The Sports Gene: Inside the Science of Extraordinary Athletic Performance

It just sounds fascinating doesn’t it?



Even if you aren’t like me, someone whose life long athleticism and latent biology background get all tingly at the title of this book, I still urge you to try it.

Then, when the Olympics are on, you can say things like, “Ahh, I knew he was a swimmer, that long torso just gave it away.”and “Did you know it’s not about height of basketball players as much as how far they can reach?”  Then once you’ve hooked people you can expound on double muscle genes in Belgian Blue Cattle and why the runners from Kenya are again sweeping the podium.
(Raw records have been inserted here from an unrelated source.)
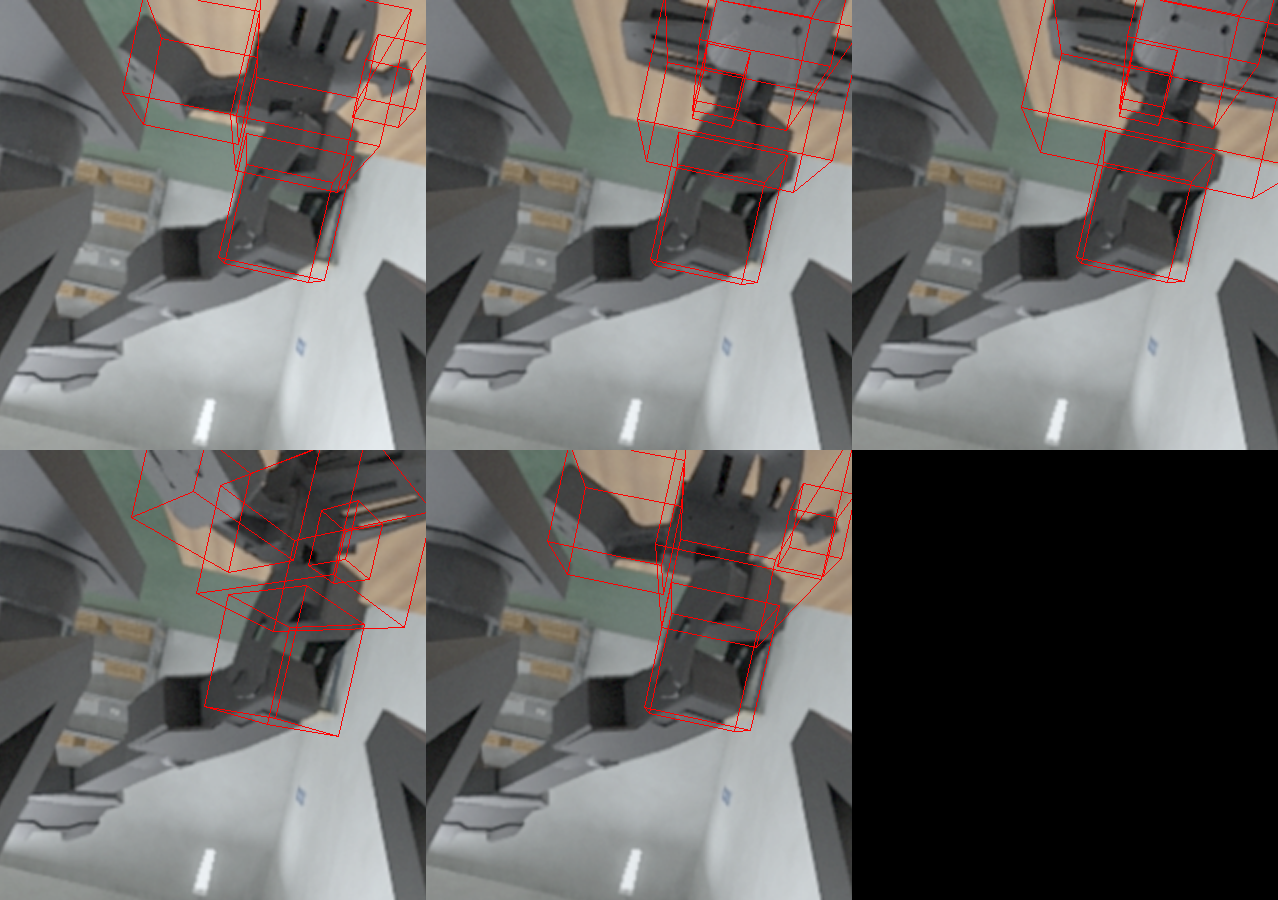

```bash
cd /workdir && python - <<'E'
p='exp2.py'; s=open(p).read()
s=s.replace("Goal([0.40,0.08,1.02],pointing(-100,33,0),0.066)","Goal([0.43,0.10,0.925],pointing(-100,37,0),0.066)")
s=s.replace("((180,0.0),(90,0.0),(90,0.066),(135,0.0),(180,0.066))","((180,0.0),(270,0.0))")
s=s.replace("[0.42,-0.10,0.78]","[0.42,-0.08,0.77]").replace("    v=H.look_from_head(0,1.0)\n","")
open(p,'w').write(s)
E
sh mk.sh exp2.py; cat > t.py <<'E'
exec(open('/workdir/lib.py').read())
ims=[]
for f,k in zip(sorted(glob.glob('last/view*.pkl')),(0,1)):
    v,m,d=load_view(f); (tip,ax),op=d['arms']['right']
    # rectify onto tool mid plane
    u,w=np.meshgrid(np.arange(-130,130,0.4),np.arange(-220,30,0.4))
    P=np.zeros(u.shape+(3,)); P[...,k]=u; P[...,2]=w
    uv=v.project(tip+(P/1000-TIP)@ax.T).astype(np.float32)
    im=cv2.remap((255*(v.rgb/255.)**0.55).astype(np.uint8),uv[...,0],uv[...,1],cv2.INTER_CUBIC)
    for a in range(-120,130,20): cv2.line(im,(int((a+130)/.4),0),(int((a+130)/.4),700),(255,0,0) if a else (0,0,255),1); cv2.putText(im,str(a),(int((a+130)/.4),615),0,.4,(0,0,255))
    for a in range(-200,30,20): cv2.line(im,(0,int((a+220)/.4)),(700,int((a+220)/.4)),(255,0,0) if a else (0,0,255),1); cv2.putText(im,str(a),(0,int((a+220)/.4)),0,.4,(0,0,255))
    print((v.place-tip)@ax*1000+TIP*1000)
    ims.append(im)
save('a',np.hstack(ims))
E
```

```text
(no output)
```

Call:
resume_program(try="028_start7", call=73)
Would I recommend it? Yes. It’s time for the Olympics! Get in the spirit of things! (And it should be noted that even the person in my book club who admitted to having very low expectations of this book, said she was happily surprised with how much she enjoyed it.)


Do Not Wash Hands In Plates by Barb Taub

If Barb Taub and I lived somewhat close to each other (say if, for instance, there was something less than an ocean between us), I like to imagine that when Barb returned from her trip to India I would have lured her to my house with promises of cake and whiskey. We’d sit down someplace comfy, whiskey in hand and she would regale us with her travels through India.

In real life I’d likely spend the night in tears.

Tears of laughter.

The kind of laughter that lasts for so long that it gets hard to breathe and is possibly a bit painful.  Of course, that’d be in real life.

Please, read Do Not Wash Hands In Plates, but remember, you are not talking with Barb in real life. It may feel as if you are but when you “share” that whiskey, don’t forget that you are reading from a sensitive electronic device that will not like it if your laughter causes you to choke on your drink and spew it across the “page.” (Oh the things I do in the name of book reviewing… And yes, the Kindle survived!)


Would I recommend it?  It’s a hilariously well written quick read of a travel memoir. It’s not quite like sharing a bit of cake with Barb but it’s as close as most of us are going to get!

I received this book from the author in exchange for an honest review

Round Ireland With a Fridge by Tony Hawks


“I’m not, by nature, a betting man. However, the pages that follow in this book do not bear testimony to that. In fact they exist wholly as the result of a bet.

I’m not, by nature, a drinking man. However, the making of the bet which led to this book does not bear testimony to that. Because I made it when I was pissed.

Everything you read from this moment forth is a tribute to what can be achieved as a result of a shabby night of booze.”

The prologue above made me snort.

The next pages made me smile and soon I was laughing so hard I couldn’t see to read what came next.

The rest of my book club thought it was fun and amusing, but gave me a  bit of an odd look when I told them how hard I laughed.

Would I recommend it? I would.  When responses range from fun to hilarious what do you have to lose?

Consider The Fork by Bee Wilson

Do you know how the shape of spoons relates to political history?Consider the Fork by Bee Wilson!
Have you heard the theory of knife use and how it relates to overbites?!
Did you know that there were 692 patents granted for egg beaters in a 64 year span?!
Have you heard all the different ways people came up with to turn spits?!

Ice boxes!!? Pots!!? Measuring cups!!? Forks!!?

I would be happy to tell you because I found it all completely fascinating.

You don’t even have to ask.

Just invite me into your kitchen and soon you’ll have me jumping up and down in front of you as I spout off with nerdy factoids that I remember the gist of but not enough of the details so that you will think it’s interesting as well.

It will be like the kitchen nerds version of forgetting the punch line of the joke.

Come to think of it perhaps that’s why I don’t tell jokes.

Perhaps it would be best just to read the book yourself…

Would I recommend it? Clearly!

The author does a fantastic job of relating ancient (and not so ancient) kitchen woe’s to current day practice.  I loved it in a way that had me running off to bed to see what happened next, which is impressive in a book about the “History of How We Cook and Eat!”